As eccentric weights 336 and 426 rotate with shaft 312, a rotational imbalance occurs in first and second planes transverse to the axis of rotation of shaft 312. The imbalance is roughly proportional to the weight of eccentric weights and the rotational speed of output shaft 312. Due to the rotational imbalance, screen box 22 begins to gyrate on springs 180 in a plane transverse to the axis of rotation of output shaft 312. U-joints 284 and 294 permit transmission of torque from the transversely static axis of rotation of output shaft 278 to the transversely dynamic axis of rotation of output (eccentric) shaft 312. Movement of output shaft 312 in a plane transverse to the output shaft axis during vibration is absorbed by U-joints 284 and 294. Axial movement of output shaft 312, in turn, is absorbed by sliding spline shaft 291.
As screen box 22 vibrates, undersize material (smaller than the openings in upper screen 220) falls through upper screen onto lower screen 200. Oversize material vibrates towards the front of frame 14 and falls off the front edge of upper screen 220. Material falling onto lower screen 200 is screened in a similar manner.
As can be appreciated, portable material screening plant 10 can easily be equipped with various size meshes for screen decks 110 and 114 for different materials to be screened.
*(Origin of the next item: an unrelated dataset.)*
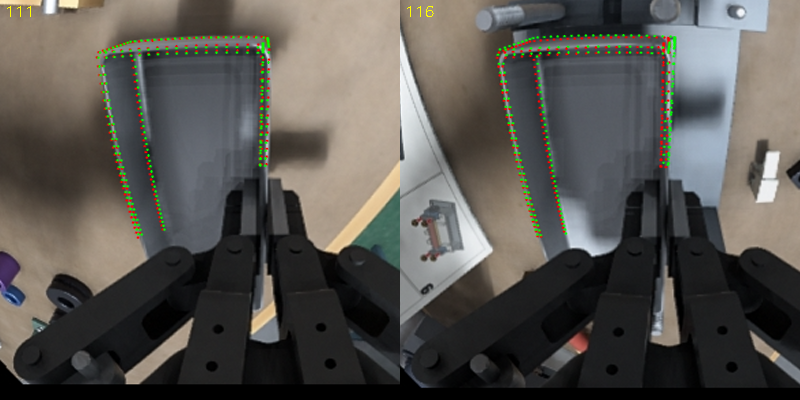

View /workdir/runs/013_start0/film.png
The non-hydraulic drive system is both inexpensive, more environmentally friendly, more durable and more efficient than conventional hydraulic drive systems. In addition, maintenance of the drive system is far more simple and inexpensive when compared to hydraulic drive systems. The start-up procedure is more simple and safe than hydraulic systems because the engine compartment need not be opened during startup.
While the foregoing preferred embodiments of the invention have been described and shown, it is understood that alternatives and modifications, such as those suggested and others, may be made thereto and fall within the scope of the invention.